Depuis plusieurs années, nous voyons la majorité et le Gouvernement exprimer la volonté commune d’en finir avec l’ISF. Mais ils ne peuvent pas le faire pour des raisons électorales évidentes. Et puis, cela ravive de mauvais souvenirs !
Moi, je voudrais, une fois encore, défendre cet impôt, que vous proposez d’alléger très sensiblement.
M. Collin l’a rappelé, il est payé par moins de 2 % de la population. J’ajouterai que son rendement représente à peine 8 % de la fiscalité du patrimoine et 0, 4 % des recettes de l’État. Néanmoins, vous vous focalisez sur cet impôt ; c’est bien la preuve que vous mettez en œuvre une certaine idéologie. Nous sommes prêts à admettre que nous en soutenons une, qui se situe à l’opposé, mais reconnaissez au moins que, vous aussi, vous agissez par idéologie !
Par ailleurs, je tiens à rappeler que la taxation du capital en France se situe à peu près dans la moyenne européenne. François Marc l’a montré, votre argument selon lequel nous serions les seuls à avoir instauré un impôt sur la fortune est faux : d’autres pays ont également décidé de taxer le capital. Ainsi, pour ne considérer que la fiscalité du foncier, elle représente 4 milliards d'euros en France contre 14 milliards d'euros dans des pays européens équivalents.
Vous prétendez que cette réforme est juste et exonérera de cet impôt – qui vous est odieux – les contribuables qui relèvent actuellement de ses premières tranches. N’oublions pas que le patrimoine médian s’élève à 110 000 euros en France ! Donc, votre réforme n’est pas faite pour ces ménages moyennement fortunés, et ce que vous affirmez n’est rien d’autre qu’un très gros mensonge.
L’ISF est juste parce que patrimoines les plus importants captent une part croissante de la valeur ajoutée, cela a été démontré. Il est moderne parce qu’il est déclaratif. C’est justement parce que, en Allemagne, l’impôt sur la fortune était non pas déclaratif, mais assis sur des bases locatives qui n’avaient pas été réévaluées depuis plus de trente ans, qu’il a été supprimé.
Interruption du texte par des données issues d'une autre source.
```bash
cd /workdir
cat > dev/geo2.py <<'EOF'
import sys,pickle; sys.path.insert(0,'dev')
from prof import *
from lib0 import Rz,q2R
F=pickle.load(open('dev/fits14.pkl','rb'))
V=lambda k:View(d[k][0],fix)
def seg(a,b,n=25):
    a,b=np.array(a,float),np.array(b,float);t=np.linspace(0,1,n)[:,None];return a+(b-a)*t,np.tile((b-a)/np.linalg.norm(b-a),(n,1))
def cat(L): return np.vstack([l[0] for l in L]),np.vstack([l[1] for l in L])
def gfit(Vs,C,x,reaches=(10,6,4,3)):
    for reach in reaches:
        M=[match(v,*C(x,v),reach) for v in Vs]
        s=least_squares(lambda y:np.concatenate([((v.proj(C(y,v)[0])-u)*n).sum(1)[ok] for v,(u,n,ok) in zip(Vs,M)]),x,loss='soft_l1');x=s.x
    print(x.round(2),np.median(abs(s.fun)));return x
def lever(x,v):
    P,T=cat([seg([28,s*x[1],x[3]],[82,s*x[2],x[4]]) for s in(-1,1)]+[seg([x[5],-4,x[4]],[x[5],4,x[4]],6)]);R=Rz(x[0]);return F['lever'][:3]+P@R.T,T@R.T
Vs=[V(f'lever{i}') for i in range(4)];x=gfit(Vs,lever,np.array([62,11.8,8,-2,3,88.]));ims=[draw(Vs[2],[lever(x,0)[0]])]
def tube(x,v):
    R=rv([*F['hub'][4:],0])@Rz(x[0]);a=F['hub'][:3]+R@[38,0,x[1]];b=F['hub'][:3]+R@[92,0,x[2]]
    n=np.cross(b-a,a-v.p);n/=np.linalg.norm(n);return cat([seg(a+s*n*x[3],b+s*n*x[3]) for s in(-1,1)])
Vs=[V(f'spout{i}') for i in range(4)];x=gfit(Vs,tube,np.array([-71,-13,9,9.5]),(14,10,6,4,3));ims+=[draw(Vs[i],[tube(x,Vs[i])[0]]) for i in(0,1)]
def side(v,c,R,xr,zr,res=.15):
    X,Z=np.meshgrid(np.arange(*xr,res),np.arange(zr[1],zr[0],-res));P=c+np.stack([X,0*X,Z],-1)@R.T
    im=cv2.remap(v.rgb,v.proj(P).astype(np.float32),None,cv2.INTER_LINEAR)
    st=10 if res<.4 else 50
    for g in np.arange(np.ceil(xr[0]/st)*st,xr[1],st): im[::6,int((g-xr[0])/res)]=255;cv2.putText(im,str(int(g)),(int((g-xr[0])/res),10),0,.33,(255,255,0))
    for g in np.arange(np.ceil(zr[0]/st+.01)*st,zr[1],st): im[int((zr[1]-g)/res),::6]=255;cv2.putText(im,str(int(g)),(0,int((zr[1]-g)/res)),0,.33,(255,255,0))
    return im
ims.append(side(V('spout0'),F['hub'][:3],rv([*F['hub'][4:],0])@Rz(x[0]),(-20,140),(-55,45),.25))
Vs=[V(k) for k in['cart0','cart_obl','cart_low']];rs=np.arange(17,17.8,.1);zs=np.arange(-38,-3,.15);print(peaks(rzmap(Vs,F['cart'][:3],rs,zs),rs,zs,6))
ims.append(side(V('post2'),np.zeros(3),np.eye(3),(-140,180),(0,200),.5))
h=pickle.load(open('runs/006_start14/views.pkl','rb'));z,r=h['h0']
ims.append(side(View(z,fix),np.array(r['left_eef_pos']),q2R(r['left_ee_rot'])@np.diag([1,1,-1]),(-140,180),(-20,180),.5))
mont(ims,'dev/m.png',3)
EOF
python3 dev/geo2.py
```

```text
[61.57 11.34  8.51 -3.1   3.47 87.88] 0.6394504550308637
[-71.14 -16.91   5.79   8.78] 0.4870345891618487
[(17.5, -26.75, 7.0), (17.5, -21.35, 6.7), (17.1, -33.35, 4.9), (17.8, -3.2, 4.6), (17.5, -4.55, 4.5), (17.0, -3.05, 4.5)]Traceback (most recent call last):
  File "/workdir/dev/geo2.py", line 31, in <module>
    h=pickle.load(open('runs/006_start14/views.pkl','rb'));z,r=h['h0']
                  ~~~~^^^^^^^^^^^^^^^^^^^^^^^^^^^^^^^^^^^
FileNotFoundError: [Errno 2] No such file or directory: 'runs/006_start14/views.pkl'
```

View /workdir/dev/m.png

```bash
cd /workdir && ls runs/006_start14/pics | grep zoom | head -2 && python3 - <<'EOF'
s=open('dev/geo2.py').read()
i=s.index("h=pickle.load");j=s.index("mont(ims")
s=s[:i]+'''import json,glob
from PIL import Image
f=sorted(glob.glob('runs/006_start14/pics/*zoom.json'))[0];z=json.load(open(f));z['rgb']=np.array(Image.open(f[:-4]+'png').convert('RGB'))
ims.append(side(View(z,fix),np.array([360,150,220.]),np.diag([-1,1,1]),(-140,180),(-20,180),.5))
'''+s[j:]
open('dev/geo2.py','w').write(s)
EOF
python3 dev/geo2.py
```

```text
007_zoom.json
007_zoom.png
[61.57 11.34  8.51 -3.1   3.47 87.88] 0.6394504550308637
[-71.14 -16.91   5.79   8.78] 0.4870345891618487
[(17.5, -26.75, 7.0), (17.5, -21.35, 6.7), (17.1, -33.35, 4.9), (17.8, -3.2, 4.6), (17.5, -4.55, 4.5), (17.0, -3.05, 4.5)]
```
En revanche, dans ce pays, la taxation sur le foncier est beaucoup plus importante que chez nous.
Voilà une première raison de voter ces amendements de suppression. Mais il en est une autre, et nous attendons toujours, monsieur le ministre, que vous nous montriez en quoi elle ne serait pas fondée.
Vous mettez en parallèle l’ISF et le bouclier fiscal ; au sein de la majorité, certains considèrent même le second comme l’« enfant » ou le « frère » du premier. Vous n’avez d’yeux que pour cet impôt emblématique qui rapporte au budget de l’État 4 milliards d'euros par an. Il reste que vous amputez encore les recettes et que vous n’équilibrez pas votre réforme. Autrement dit, vous allez payer l’allégement de l’ISF avec un peu plus de déficit budgétaire ! Encore une fois, la France devra emprunter pour financer un allégement dont profiteront les plus riches.
Vous pouvez faire les calculs dans tous les sens : le compte n’y est pas ! Je vous en ai fait la démonstration tout à l’heure, et vous n’y avez pas répondu, mais peu importe, car elle est imparable.
Bref, cette réforme n’est pas financée et elle est injuste : CQFD !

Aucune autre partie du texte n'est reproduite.